POLÍTICA
Transporte interestadual: entre o direito e o risco diário do trabalhador

DE CASTILHO SP POR RONI PAPARAZZI – Para milhares de brasileiros, especialmente no interior do país, o transporte interestadual não é uma escolha — é uma necessidade diária.
É dentro desses ônibus que trabalhadores seguem rumo ao sustento, muitas vezes atravessando cidades e até estados para cumprir suas jornadas. Mais do que um serviço, trata-se de um direito fundamental garantido pela Constituição Federal: o direito de ir e vir.
Mas a realidade enfrentada por quem depende desse transporte levanta um questionamento cada vez mais urgente: até onde vai a responsabilidade das empresas e quem está, de fato, garantindo a segurança da população?
⚖️ Direito garantido… mas com desafios na prática
A Constituição assegura a liberdade de locomoção, e o transporte interestadual pode ser operado por empresas privadas mediante concessão pública.
Nesse cenário, a Agência Nacional de Transportes Terrestres (ANTT) é responsável por autorizar, regulamentar e fiscalizar as empresas.
Ao assumir essas concessões, as empresas têm obrigações claras:
- Garantir a segurança dos passageiros
- Manter a frota em boas condições
- Cumprir horários
- Respeitar a jornada dos motoristas
- Evitar superlotação
No entanto, a prática nem sempre acompanha o que está previsto na lei.
🚨 Fiscalização existe, mas as falhas continuam
A fiscalização do transporte interestadual envolve diferentes órgãos, como ANTT, Polícia Rodoviária Federal, Ministério do Trabalho e Ministério Público do Trabalho.
Mesmo assim, denúncias recorrentes apontam falhas no serviço, especialmente relacionadas à qualidade dos veículos, atrasos frequentes e excesso de passageiros.
😴 Motoristas sob pressão e riscos nas estradas
Um dos pontos mais preocupantes é a jornada de trabalho dos motoristas.
O excesso de horas ao volante aumenta significativamente o risco de acidentes, colocando em perigo não apenas os passageiros, mas todos que utilizam as rodovias.
A legislação trabalhista prevê limites e períodos obrigatórios de descanso, mas a efetividade dessas regras depende diretamente da fiscalização.
🚌 Manutenção e superlotação: riscos que se repetem
Problemas mecânicos, falta de manutenção adequada e ônibus operando acima da capacidade continuam sendo questões críticas.
A superlotação vai além do desconforto: ela compromete a segurança, principalmente em situações de emergência.
Já falhas mecânicas, como panes e desgaste de componentes, expõem passageiros a riscos evitáveis.
🏛️ Responsabilidade também é política
Apesar de ser um serviço regulado em nível federal, autoridades locais e estaduais também têm papel importante.
Prefeitos e vereadores podem encaminhar denúncias e cobrar melhorias. Governadores e deputados estaduais podem atuar na infraestrutura e articulação com órgãos federais.
Já deputados federais e senadores têm a responsabilidade de propor leis, fiscalizar e destinar recursos.
🗳️ Eleições e o peso da escolha
Em períodos eleitorais, o tema transporte volta ao centro das discussões. Promessas são feitas, visitas aumentam, discursos se intensificam.

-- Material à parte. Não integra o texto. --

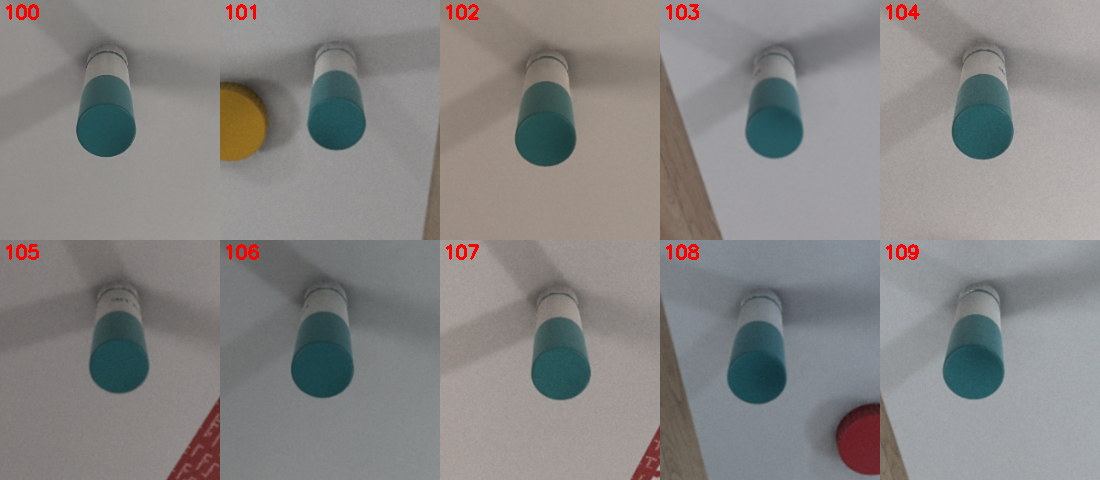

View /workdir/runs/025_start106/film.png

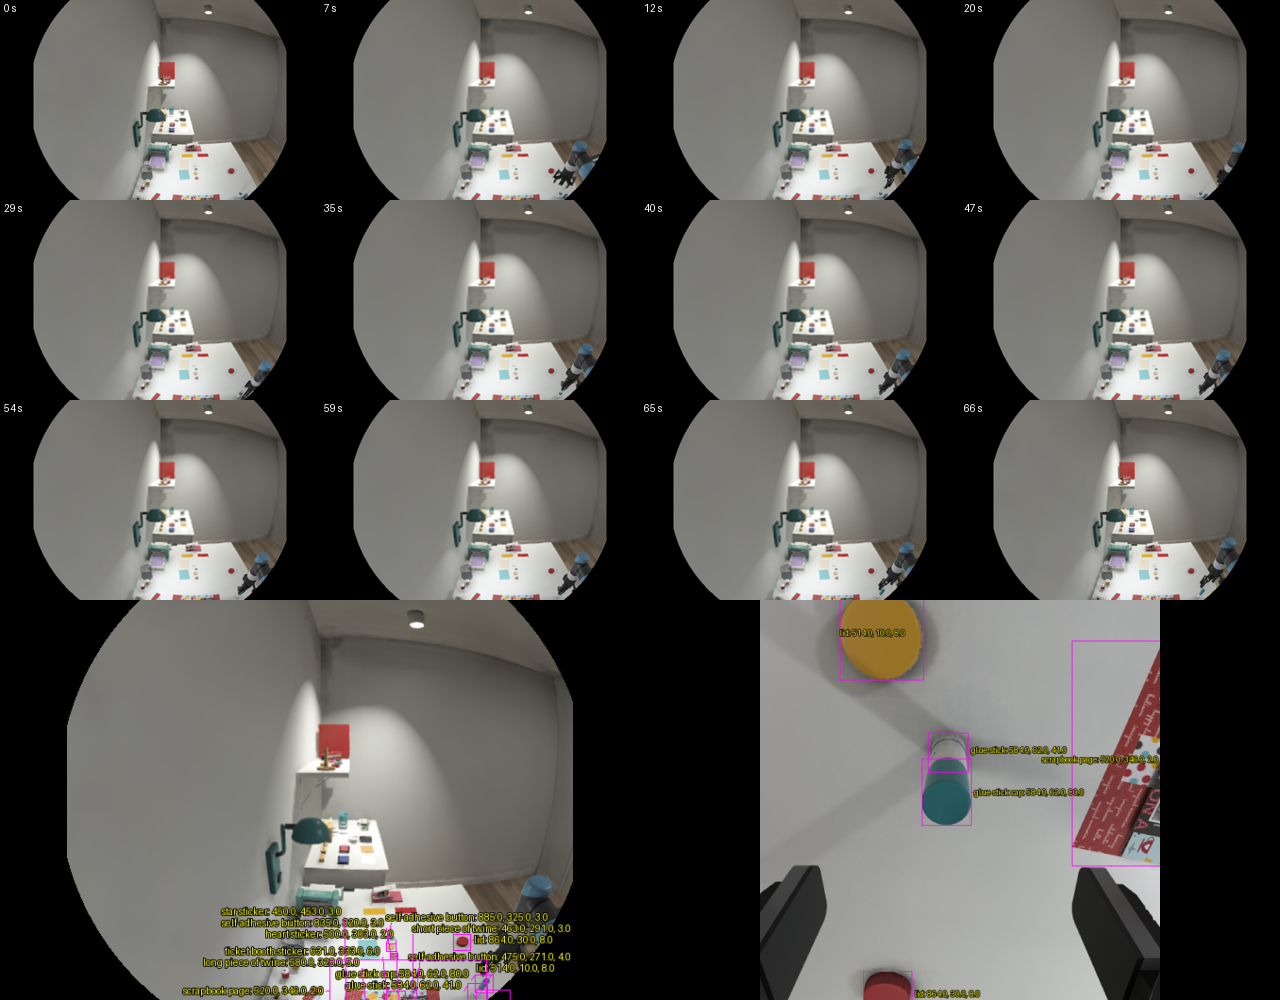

Mas após as eleições, muitas dessas demandas deixam de ser prioridade.
Diante disso, cresce a importância do voto consciente. Mais do que promessas, a população precisa avaliar histórico, posicionamento e compromisso real com melhorias no transporte público.
⚠️ Um direito que precisa ser garantido na prática
Garantir um transporte interestadual seguro e eficiente não é responsabilidade de um único setor.
É um dever compartilhado entre empresas, órgãos fiscalizadores e representantes políticos.
Mas enquanto esse equilíbrio não se concretiza, quem depende diariamente desse serviço continua enfrentando desafios que vão além do desconforto — envolvem segurança, dignidade e respeito.
🔥 REFLEXÃO FINAL
Para quem acorda cedo, enfrenta longas jornadas e depende do ônibus para trabalhar, a realidade é clara:
👉 não se trata apenas de transporte… se trata de sobrevivência.
E a pergunta que permanece é direta:
👉 quem está realmente garantindo o direito de ir e vir da população?